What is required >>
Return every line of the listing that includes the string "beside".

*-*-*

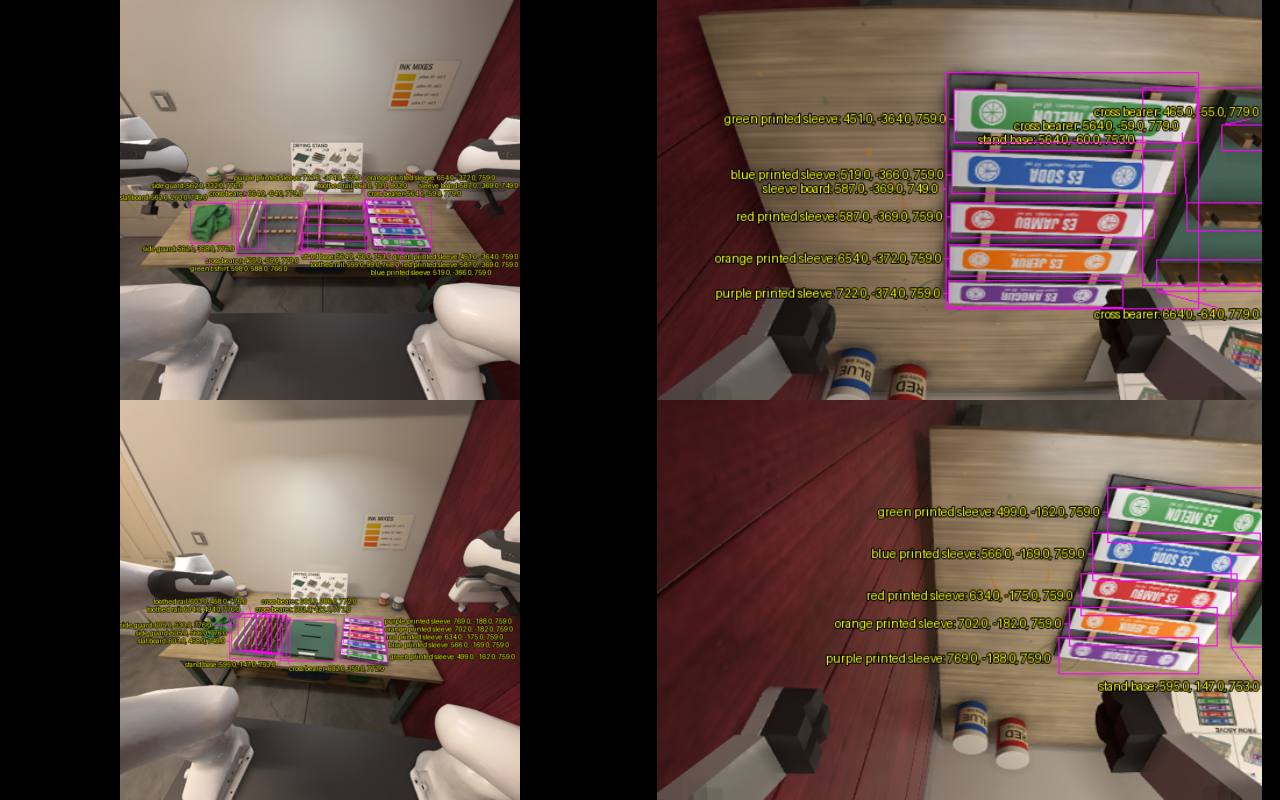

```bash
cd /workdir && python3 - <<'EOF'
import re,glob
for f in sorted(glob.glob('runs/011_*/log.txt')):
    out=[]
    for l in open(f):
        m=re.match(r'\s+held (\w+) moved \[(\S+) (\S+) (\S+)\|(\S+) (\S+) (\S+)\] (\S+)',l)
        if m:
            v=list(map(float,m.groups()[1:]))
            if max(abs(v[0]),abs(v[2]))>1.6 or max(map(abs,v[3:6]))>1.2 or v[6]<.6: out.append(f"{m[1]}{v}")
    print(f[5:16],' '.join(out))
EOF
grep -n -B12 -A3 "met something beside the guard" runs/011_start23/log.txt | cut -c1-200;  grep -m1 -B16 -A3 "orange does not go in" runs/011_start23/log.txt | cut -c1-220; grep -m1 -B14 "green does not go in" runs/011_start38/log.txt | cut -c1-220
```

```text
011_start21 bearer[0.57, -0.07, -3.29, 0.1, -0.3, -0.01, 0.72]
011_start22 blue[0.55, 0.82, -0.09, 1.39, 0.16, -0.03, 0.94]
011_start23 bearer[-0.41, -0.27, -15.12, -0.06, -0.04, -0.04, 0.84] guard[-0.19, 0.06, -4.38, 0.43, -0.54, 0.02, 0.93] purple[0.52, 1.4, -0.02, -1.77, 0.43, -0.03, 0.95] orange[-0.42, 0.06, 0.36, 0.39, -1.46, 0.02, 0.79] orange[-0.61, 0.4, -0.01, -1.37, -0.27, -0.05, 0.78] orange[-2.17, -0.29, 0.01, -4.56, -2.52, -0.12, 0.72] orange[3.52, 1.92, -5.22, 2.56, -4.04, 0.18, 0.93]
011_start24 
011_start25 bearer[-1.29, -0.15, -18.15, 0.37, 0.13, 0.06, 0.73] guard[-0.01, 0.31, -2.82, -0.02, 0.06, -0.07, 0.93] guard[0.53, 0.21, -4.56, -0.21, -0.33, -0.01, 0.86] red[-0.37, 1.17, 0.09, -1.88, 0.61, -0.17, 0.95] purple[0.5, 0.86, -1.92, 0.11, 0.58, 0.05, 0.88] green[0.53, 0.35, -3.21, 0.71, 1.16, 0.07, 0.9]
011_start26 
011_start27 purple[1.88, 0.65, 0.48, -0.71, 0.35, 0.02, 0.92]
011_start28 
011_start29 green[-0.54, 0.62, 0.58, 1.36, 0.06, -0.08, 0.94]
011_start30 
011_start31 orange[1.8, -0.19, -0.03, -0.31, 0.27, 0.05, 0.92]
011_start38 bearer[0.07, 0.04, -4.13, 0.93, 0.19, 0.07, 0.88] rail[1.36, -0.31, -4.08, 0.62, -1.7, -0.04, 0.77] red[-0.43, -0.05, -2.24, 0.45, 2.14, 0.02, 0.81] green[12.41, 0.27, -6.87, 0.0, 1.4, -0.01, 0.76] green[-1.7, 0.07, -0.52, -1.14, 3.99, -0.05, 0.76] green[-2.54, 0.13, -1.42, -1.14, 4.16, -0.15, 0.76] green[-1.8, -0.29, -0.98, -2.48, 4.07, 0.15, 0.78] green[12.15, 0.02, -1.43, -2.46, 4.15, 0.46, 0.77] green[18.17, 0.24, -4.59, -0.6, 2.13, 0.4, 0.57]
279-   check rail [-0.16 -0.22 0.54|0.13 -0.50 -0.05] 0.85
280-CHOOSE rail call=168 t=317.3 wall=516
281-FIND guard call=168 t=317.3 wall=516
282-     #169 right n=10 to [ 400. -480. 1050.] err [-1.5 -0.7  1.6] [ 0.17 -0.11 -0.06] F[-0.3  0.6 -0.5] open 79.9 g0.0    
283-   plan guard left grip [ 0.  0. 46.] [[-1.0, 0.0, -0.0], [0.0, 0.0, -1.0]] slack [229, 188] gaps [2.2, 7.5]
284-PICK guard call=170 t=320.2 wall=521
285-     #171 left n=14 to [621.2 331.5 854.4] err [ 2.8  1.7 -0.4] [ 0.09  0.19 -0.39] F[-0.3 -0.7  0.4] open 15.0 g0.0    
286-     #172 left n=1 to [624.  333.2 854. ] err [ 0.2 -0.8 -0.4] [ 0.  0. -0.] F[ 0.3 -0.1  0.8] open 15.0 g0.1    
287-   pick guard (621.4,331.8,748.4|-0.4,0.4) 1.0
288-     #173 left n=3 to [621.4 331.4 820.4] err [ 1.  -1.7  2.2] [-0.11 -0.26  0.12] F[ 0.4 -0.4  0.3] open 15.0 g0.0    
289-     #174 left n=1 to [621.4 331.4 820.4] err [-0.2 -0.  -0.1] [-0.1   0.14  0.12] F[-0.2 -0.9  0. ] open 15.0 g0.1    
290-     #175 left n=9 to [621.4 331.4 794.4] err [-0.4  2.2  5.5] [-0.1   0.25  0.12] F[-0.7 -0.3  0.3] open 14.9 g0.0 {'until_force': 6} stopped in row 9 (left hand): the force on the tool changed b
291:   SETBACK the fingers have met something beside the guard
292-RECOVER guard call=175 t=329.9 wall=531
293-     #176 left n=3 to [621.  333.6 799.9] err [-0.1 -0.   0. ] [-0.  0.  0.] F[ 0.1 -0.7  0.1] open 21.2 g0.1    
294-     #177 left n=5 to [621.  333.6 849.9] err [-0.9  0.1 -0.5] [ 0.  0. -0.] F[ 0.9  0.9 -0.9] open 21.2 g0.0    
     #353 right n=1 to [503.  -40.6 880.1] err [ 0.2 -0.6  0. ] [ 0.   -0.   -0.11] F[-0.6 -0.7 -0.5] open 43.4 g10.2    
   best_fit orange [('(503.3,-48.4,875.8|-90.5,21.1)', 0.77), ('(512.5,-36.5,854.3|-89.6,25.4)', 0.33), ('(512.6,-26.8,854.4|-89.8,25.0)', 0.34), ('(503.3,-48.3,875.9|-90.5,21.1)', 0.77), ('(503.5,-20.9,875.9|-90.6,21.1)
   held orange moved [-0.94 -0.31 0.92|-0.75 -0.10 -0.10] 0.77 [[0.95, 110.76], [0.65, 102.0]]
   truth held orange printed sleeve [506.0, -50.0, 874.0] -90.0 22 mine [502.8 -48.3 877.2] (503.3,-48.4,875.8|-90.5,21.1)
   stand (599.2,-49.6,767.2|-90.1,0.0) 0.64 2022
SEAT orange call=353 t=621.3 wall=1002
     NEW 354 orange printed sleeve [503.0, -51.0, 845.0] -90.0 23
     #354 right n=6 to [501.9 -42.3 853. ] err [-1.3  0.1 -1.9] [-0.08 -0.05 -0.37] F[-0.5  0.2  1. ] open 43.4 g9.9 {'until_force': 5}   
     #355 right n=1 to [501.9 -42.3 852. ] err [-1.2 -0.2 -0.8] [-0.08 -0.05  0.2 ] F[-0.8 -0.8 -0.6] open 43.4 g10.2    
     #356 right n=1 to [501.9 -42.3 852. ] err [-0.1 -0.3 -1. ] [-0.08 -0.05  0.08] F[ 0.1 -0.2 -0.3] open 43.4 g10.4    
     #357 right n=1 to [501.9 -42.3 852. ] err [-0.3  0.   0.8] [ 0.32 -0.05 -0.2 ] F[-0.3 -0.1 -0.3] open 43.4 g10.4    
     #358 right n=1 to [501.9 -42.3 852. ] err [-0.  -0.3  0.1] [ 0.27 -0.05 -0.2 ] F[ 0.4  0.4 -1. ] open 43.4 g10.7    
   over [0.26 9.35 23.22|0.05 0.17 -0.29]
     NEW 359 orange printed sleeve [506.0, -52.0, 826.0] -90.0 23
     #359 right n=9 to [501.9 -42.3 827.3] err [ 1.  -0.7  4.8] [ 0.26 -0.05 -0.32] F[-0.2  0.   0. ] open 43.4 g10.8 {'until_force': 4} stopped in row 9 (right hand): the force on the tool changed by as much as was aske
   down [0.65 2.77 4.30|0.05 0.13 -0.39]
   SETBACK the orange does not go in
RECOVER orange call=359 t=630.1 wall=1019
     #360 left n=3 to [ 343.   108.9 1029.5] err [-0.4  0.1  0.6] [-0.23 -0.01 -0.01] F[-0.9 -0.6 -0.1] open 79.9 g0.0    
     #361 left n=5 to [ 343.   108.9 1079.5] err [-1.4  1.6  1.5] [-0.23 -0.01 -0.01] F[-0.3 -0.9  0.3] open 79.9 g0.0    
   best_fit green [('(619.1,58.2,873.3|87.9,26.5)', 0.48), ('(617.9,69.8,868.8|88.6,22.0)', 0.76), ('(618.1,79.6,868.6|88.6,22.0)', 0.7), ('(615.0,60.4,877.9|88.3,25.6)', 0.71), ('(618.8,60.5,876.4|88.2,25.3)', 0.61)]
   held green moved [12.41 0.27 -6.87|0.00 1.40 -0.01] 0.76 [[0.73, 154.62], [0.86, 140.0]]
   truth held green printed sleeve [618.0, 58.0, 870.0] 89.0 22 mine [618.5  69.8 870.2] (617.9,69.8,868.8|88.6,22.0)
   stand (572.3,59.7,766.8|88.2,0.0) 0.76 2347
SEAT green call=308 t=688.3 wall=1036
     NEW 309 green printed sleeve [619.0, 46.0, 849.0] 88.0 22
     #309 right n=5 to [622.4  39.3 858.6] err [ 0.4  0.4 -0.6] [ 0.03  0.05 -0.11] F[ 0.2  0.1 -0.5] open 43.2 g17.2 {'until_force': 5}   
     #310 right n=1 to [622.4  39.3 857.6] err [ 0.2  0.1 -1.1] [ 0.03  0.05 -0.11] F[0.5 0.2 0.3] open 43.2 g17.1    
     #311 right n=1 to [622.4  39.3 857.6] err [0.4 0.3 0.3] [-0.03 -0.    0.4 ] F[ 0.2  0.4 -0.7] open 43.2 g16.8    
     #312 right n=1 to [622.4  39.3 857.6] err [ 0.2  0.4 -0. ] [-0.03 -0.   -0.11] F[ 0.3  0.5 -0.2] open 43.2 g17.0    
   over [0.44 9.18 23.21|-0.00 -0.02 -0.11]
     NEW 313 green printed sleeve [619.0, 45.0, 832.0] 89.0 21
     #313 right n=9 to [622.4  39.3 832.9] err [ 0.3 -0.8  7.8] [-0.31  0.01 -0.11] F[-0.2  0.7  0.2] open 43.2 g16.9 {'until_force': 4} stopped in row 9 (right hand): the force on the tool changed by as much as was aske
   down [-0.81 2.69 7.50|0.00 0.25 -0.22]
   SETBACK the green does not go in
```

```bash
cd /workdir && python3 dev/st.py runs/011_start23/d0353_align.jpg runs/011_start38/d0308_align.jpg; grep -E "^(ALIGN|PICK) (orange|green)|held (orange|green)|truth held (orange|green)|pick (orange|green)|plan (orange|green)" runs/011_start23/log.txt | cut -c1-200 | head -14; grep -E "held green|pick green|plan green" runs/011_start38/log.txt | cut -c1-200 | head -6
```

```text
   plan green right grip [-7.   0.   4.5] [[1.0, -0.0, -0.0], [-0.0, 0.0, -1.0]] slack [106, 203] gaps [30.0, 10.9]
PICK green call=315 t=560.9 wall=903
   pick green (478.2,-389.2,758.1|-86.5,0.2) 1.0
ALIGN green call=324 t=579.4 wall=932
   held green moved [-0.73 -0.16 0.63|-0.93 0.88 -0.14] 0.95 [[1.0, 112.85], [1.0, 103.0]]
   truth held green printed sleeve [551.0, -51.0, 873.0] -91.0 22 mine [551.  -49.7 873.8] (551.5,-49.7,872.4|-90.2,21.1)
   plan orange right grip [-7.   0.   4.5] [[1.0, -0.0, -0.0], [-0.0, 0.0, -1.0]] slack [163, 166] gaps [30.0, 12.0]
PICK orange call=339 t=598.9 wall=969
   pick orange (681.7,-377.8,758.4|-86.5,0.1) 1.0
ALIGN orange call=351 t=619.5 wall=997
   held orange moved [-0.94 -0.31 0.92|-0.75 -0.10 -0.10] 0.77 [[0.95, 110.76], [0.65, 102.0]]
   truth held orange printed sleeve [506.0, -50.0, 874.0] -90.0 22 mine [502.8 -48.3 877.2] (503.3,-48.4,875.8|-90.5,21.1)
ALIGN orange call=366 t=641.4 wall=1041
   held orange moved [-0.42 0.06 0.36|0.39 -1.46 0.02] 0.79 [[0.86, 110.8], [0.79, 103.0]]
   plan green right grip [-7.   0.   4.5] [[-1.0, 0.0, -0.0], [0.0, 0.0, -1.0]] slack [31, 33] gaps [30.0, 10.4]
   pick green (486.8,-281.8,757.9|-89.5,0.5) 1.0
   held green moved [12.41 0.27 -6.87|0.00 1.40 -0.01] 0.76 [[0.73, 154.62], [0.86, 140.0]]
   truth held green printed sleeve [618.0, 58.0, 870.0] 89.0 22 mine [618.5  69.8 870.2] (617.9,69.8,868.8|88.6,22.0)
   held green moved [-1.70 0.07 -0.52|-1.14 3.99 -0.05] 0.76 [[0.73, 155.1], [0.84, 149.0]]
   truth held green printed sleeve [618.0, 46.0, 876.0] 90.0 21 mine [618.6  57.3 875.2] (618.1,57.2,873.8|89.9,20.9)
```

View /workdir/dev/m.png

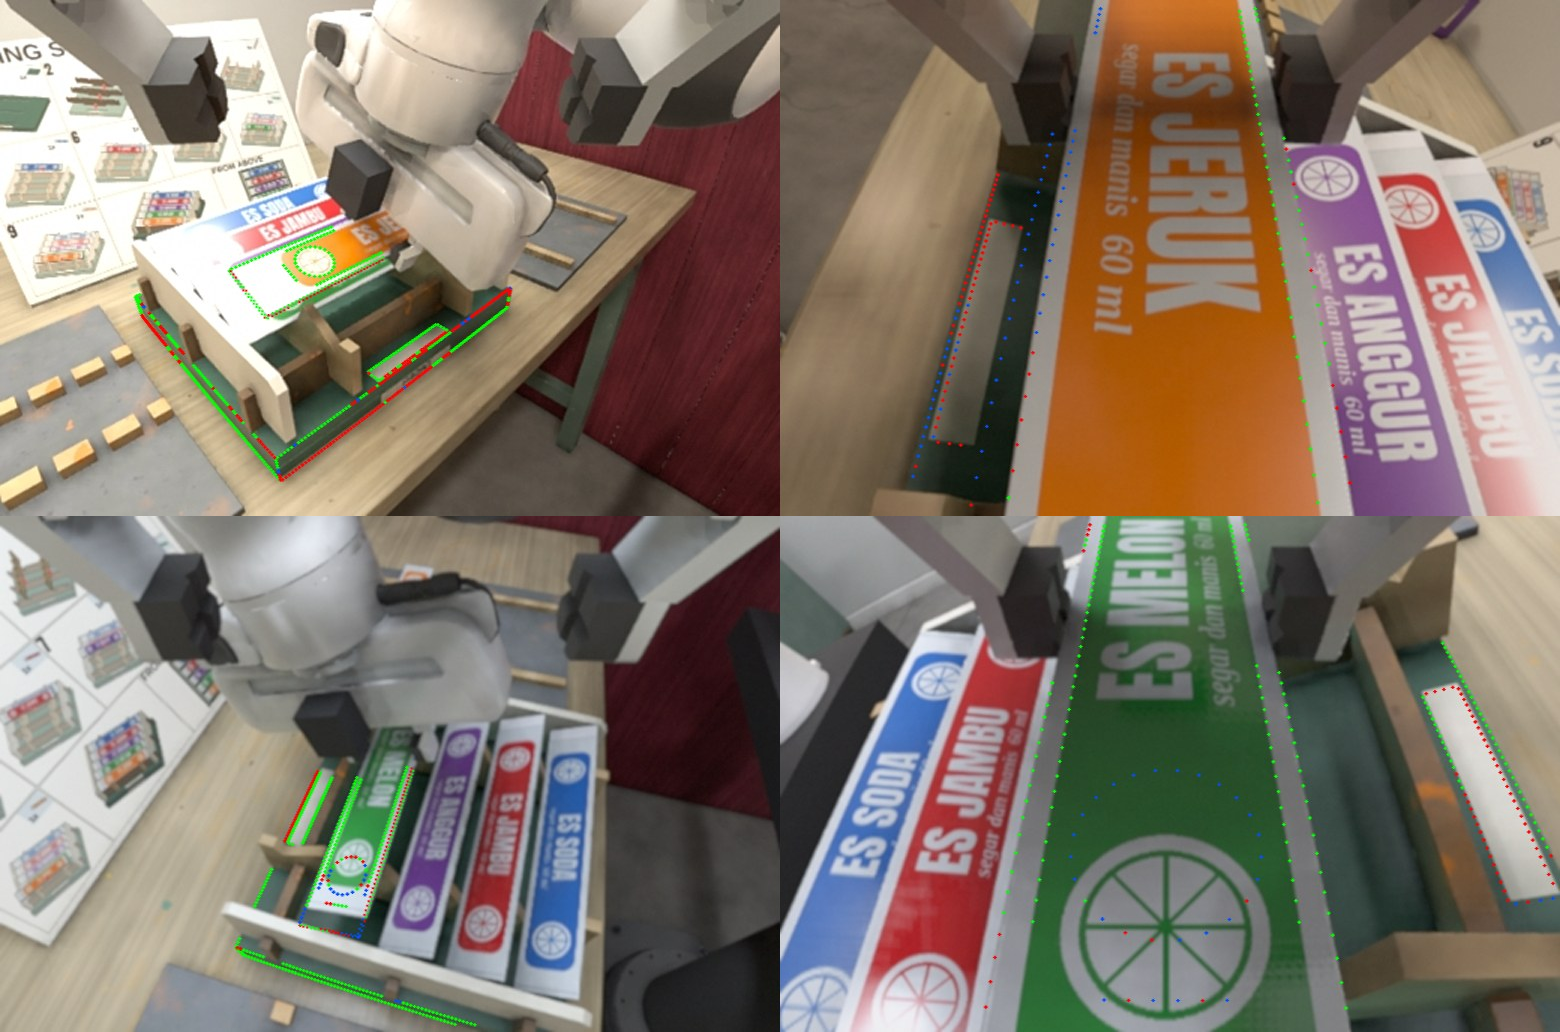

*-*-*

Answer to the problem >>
grep -n -B12 -A3 "met something beside the guard" runs/011_start23/log.txt | cut -c1-200;  grep -m1 -B16 -A3 "orange does not go in" runs/011_start23/log.txt | cut -c1-220; grep -m1 -B14 "green does not go in" runs/011_start38/log.txt | cut -c1-220
291:   SETBACK the fingers have met something beside the guard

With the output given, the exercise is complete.